American politician (1836–1885)

William Woodbridge McNair (January 4, 1836 – September 15, 1885) was a lawyer and Democratic politician who served as mayor of St. Anthony, Minnesota.

==Life and career==
McNair was born in Groveland, New York to William Wilson McNair and Sarah McNair (née Pierepont, a descendant of James Pierpont). He attended schools in Genesee, New York and at Canandaigua Academy before moving to Racine, Wisconsin in 1855 to study law under James Rood Doolittle. After two years he moved to Minneapolis where he continued his studies and gained admission to the bar in 1857.

From 1859 to 1863 McNair served as county attorney for Hennepin County, Minnesota. Thereafter McNair formed several successive legal partnerships with local legal and political figures including Eugene McLanahan Wilson, William Lochren and John Gilfillan.
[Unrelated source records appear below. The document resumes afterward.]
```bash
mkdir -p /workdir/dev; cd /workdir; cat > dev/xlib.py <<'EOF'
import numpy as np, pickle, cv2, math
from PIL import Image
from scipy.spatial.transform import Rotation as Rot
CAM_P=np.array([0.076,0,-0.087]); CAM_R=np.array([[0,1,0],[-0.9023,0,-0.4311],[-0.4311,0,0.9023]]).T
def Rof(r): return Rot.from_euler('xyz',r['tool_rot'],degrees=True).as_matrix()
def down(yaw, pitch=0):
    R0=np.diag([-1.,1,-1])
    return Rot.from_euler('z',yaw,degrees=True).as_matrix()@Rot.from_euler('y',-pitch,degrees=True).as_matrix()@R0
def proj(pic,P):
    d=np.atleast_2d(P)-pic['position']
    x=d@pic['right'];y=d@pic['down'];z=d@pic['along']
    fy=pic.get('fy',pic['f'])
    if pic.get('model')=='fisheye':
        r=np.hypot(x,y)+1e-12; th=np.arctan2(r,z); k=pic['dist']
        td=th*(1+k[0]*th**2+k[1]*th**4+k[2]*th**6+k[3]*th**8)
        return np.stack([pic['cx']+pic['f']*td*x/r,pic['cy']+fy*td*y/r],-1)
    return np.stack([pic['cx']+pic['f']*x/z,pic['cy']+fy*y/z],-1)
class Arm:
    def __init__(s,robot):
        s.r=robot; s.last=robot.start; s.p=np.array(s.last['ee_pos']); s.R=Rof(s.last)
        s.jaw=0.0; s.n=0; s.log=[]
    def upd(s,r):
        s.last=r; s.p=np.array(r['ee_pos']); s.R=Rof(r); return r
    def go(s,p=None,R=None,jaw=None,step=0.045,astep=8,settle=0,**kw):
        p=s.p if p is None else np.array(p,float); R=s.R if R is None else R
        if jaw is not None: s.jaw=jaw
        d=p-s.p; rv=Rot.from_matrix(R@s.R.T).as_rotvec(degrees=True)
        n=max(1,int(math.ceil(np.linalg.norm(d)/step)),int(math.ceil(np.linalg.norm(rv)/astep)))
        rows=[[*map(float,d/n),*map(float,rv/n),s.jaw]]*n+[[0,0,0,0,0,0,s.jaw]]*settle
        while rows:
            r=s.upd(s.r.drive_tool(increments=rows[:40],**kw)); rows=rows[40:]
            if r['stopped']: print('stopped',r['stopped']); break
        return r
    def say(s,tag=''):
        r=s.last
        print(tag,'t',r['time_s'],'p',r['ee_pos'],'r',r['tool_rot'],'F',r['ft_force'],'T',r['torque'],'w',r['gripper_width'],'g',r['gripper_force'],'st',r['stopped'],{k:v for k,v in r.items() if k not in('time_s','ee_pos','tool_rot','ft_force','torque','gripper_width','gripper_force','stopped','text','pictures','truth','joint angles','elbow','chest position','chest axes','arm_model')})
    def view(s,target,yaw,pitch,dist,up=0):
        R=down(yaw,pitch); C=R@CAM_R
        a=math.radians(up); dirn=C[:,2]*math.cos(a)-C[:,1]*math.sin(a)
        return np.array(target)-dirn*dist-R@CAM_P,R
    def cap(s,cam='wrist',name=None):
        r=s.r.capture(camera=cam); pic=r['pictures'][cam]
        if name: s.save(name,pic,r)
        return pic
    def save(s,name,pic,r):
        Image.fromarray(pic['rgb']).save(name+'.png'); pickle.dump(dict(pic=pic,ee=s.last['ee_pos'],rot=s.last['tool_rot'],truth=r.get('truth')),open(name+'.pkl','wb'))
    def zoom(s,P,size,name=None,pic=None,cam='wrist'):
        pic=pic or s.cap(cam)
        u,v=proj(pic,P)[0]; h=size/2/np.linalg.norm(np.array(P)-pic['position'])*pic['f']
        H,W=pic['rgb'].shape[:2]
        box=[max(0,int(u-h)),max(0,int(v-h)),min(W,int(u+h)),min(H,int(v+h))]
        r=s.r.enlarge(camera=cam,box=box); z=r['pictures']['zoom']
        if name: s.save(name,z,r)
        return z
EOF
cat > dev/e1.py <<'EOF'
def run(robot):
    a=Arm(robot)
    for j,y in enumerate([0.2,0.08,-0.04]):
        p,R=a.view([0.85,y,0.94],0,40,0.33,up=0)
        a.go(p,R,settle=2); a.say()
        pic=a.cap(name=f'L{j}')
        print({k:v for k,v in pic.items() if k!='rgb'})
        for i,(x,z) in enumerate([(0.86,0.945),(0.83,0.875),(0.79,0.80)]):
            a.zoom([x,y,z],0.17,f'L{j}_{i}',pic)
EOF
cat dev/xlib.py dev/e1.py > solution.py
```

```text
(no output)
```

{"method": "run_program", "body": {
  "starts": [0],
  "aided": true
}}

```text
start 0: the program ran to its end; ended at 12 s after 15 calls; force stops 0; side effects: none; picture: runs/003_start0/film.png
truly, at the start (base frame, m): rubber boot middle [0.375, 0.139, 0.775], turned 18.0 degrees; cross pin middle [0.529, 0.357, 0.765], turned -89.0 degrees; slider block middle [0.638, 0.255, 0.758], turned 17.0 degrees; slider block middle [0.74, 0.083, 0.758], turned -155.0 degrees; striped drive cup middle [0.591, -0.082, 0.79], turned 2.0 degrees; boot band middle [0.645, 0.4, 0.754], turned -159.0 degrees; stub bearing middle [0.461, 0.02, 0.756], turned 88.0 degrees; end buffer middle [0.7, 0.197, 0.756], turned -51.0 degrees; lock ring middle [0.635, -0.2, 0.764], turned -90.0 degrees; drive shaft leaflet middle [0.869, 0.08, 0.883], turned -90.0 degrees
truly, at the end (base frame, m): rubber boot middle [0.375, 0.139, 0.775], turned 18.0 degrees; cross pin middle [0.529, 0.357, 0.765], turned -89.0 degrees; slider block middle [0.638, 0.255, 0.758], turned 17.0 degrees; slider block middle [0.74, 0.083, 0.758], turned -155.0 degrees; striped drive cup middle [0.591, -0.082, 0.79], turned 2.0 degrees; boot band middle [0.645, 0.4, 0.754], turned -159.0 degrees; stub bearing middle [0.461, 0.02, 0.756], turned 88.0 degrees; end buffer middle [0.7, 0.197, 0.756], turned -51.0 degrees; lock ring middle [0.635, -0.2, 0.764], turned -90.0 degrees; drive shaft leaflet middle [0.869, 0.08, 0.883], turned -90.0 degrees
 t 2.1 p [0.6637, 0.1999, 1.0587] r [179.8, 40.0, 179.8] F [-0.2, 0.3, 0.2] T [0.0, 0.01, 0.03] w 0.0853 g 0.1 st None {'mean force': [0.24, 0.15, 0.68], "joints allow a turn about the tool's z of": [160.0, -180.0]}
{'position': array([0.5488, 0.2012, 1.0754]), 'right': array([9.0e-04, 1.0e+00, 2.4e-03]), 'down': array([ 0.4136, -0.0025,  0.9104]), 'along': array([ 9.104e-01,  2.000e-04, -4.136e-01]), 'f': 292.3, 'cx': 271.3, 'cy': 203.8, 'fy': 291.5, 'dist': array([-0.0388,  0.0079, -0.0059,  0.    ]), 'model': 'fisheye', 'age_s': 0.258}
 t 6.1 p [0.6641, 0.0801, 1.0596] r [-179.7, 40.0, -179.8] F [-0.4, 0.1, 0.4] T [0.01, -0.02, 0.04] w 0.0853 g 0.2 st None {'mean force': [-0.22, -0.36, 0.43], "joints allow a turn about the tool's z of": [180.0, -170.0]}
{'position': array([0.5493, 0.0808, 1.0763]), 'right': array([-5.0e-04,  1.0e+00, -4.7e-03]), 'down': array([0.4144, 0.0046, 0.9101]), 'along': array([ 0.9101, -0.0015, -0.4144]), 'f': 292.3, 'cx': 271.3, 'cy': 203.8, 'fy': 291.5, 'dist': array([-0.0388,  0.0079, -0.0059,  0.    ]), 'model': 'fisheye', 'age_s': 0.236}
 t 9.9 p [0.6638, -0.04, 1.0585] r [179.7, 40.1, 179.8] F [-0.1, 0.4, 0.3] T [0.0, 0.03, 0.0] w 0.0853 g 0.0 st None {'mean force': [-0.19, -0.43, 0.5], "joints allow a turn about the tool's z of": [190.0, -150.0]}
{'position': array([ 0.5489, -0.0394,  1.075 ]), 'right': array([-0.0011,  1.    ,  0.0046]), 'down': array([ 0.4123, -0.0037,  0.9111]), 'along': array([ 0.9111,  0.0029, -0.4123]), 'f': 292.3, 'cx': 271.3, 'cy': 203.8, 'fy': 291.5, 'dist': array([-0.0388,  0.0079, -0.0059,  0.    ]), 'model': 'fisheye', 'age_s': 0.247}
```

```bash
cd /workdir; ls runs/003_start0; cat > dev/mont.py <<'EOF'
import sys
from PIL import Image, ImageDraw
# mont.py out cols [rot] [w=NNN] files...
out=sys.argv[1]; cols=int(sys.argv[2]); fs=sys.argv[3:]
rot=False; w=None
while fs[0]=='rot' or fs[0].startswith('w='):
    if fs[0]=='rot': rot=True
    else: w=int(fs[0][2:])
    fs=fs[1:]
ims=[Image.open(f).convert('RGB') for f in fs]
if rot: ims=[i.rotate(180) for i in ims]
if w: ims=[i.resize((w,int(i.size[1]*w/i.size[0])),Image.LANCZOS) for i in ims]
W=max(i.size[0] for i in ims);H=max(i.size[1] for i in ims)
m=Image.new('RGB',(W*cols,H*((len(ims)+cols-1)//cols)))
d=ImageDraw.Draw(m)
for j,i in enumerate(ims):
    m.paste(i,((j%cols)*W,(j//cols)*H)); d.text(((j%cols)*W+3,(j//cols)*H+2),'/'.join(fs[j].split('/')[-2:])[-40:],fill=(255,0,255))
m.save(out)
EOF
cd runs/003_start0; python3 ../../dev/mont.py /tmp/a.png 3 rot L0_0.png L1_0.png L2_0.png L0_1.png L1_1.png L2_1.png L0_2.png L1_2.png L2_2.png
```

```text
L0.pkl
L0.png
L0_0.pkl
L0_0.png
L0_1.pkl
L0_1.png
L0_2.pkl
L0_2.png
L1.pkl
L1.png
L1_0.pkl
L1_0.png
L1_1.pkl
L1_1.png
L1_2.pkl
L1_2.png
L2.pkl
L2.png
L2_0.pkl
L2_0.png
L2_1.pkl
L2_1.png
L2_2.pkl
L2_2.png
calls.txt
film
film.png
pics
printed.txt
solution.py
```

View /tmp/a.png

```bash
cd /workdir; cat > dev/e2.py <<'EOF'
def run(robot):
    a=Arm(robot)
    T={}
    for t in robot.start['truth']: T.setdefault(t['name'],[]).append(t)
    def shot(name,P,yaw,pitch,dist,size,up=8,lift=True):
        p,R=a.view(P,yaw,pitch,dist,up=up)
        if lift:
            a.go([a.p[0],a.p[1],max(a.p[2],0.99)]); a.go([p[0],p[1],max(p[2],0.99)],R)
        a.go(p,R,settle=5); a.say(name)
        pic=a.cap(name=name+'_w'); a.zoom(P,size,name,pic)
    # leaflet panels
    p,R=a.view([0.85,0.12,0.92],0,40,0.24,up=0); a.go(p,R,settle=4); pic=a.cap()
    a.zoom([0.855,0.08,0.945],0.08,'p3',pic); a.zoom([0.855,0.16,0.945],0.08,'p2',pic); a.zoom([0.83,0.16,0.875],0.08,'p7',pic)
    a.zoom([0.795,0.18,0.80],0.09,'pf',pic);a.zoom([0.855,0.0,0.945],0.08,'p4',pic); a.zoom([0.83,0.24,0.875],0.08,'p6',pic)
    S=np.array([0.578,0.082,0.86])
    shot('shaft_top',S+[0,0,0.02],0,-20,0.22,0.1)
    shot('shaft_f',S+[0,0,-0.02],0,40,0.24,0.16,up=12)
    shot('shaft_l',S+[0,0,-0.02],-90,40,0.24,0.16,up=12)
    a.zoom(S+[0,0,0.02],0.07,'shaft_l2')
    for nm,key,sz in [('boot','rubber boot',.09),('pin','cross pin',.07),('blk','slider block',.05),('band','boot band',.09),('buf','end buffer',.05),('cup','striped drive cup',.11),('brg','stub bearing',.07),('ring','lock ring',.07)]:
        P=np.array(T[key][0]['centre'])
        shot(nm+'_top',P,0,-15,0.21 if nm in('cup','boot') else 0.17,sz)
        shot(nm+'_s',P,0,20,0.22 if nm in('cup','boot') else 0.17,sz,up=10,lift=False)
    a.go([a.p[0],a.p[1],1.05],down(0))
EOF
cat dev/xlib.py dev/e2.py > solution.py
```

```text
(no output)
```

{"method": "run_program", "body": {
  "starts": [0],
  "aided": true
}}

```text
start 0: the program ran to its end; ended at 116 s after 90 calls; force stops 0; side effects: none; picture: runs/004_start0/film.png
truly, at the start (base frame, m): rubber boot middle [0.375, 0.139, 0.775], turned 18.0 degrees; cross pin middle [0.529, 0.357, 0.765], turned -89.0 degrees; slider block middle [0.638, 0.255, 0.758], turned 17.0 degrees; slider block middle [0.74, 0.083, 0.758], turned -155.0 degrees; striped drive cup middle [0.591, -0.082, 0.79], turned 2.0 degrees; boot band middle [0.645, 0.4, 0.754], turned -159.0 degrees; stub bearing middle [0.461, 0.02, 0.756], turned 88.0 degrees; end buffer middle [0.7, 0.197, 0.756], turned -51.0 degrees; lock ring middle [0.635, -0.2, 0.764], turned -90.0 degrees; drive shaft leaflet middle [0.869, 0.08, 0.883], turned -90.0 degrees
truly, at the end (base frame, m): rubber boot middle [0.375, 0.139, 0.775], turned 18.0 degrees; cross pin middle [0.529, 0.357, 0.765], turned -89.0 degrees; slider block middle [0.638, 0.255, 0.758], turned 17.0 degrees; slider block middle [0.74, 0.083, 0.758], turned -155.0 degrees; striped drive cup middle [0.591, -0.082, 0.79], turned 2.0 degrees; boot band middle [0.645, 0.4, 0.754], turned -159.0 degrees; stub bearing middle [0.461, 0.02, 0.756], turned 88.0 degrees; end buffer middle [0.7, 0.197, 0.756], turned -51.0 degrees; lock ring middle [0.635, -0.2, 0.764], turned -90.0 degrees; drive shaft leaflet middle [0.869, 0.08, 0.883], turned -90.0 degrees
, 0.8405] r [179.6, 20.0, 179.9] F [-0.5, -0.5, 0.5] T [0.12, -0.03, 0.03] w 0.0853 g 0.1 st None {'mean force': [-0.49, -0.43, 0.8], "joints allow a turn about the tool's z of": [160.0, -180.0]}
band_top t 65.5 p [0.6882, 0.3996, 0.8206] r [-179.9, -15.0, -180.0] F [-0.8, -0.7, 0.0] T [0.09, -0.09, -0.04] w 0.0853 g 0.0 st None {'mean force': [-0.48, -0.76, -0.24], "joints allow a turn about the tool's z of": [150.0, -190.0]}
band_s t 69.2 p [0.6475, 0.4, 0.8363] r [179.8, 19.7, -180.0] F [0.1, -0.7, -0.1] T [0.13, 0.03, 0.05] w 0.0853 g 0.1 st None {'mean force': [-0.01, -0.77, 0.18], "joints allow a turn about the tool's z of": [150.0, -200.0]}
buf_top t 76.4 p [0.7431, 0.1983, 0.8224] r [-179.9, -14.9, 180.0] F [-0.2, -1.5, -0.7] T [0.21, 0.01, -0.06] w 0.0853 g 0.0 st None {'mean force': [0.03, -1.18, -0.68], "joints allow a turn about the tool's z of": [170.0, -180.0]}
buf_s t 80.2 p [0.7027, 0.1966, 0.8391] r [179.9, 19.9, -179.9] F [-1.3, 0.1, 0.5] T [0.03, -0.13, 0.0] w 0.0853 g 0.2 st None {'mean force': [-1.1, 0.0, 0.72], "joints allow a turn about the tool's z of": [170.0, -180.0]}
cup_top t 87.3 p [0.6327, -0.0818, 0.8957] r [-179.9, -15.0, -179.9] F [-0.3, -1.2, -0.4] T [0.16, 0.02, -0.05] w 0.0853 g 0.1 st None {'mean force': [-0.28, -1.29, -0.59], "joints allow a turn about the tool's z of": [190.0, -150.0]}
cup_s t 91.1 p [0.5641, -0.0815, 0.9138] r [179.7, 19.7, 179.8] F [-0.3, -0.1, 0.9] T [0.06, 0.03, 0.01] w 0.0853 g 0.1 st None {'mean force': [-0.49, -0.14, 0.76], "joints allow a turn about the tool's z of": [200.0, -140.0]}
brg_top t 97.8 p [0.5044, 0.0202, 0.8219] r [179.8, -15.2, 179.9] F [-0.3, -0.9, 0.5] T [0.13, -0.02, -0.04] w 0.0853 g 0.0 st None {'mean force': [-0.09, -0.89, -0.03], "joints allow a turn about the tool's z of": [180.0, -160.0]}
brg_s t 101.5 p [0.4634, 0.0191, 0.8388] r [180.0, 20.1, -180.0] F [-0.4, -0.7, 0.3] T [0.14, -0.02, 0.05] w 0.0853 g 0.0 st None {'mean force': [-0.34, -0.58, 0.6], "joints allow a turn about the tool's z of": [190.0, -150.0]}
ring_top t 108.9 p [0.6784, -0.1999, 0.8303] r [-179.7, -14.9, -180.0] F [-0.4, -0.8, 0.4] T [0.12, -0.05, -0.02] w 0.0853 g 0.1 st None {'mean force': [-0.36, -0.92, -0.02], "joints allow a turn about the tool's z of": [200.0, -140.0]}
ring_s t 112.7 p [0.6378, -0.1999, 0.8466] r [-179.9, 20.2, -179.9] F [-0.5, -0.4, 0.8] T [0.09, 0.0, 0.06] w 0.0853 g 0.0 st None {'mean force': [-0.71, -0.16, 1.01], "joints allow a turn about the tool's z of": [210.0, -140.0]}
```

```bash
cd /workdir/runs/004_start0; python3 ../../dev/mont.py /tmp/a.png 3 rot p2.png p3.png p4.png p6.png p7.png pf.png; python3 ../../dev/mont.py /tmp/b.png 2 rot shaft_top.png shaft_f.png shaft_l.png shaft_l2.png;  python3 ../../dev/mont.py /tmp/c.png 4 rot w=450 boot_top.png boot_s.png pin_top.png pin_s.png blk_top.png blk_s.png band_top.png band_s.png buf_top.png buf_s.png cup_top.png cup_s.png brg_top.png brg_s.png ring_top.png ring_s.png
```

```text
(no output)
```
McNair was especially well regarded as a defense attorney (though he practiced in a variety of areas). He also held a number of political offices including two terms as mayor of St. Anthony (shortly prior to its absorption into Minneapolis) from 1869 to 1871. In 1876 he was the Democratic nominee for United States Representative but lost to Jacob H. Stewart. In 1879, he was the runner-up for governor, losing the Democratic primary by ten votes to Edmund Rice. Instead of moving to a second ballot, McNair and other opposition candidates withdrew. In 1883 he declined the nomination to run for governor.

McNair retired in 1884 and died in 1885. He is buried in Lakewood Cemetery in Minneapolis.